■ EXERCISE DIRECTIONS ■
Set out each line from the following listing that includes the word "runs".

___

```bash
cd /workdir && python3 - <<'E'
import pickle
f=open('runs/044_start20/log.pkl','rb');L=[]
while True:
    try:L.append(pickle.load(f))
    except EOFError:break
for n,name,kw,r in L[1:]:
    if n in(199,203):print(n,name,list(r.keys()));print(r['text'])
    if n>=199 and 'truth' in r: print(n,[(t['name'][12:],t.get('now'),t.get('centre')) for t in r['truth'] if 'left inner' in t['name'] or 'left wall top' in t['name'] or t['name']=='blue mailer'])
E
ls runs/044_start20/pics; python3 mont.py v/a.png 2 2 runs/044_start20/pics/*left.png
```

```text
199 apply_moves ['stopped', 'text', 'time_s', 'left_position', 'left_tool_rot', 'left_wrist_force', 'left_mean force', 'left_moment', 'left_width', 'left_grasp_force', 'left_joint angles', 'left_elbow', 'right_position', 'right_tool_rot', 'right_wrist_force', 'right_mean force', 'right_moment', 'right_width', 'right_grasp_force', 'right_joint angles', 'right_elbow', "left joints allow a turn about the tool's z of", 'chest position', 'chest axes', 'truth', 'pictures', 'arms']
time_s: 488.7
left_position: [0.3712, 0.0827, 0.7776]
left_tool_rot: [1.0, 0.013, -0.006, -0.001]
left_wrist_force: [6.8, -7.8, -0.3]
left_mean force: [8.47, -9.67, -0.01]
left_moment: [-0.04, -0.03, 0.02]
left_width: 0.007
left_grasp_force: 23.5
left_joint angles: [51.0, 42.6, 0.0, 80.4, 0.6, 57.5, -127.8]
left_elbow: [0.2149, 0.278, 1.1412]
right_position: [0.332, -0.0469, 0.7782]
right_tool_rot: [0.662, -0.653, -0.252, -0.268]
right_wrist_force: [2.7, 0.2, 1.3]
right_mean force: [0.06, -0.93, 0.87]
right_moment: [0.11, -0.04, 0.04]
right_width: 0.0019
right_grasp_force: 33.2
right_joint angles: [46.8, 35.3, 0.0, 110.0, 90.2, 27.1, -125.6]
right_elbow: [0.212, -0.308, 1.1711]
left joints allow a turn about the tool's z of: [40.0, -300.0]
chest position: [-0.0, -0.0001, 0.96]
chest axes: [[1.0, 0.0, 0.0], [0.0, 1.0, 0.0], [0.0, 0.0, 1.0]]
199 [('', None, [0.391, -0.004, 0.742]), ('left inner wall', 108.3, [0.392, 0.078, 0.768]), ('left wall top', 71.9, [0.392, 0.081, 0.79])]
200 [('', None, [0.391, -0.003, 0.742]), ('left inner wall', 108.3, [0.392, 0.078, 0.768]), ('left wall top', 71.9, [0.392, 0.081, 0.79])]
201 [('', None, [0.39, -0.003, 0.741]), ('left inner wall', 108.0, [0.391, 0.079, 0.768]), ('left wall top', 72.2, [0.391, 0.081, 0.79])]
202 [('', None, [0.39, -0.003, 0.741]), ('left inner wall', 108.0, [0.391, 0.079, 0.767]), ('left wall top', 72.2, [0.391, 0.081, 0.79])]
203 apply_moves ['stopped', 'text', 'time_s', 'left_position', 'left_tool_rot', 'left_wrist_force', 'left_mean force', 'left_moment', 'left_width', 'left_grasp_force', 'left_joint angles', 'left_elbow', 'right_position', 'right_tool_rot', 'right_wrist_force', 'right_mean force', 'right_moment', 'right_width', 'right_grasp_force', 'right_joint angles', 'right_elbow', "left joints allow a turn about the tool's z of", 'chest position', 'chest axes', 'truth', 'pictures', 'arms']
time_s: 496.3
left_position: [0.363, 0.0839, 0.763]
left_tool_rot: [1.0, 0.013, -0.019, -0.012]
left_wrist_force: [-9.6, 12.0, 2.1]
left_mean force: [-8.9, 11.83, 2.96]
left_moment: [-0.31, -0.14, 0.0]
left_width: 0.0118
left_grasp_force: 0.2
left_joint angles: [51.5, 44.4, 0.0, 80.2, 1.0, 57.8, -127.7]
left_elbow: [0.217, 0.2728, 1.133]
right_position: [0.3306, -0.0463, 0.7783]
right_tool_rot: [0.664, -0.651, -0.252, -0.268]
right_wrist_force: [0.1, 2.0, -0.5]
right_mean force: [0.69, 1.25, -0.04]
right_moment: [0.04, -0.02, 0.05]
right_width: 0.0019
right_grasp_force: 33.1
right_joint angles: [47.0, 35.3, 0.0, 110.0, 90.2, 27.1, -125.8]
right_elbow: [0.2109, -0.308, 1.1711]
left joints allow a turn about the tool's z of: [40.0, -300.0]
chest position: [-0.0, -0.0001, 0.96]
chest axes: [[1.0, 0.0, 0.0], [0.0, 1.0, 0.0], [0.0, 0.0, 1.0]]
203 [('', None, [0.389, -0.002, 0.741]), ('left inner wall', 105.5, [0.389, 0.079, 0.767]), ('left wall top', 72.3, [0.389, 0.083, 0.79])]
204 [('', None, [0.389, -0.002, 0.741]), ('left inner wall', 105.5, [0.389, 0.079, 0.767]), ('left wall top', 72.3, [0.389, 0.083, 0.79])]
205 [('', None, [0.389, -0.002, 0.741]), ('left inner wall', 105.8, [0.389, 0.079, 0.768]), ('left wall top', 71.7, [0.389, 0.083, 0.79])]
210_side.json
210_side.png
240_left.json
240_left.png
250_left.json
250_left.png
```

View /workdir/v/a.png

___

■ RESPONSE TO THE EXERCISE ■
f=open('runs/044_start20/log.pkl','rb');L=[]
ls runs/044_start20/pics; python3 mont.py v/a.png 2 2 runs/044_start20/pics/*left.png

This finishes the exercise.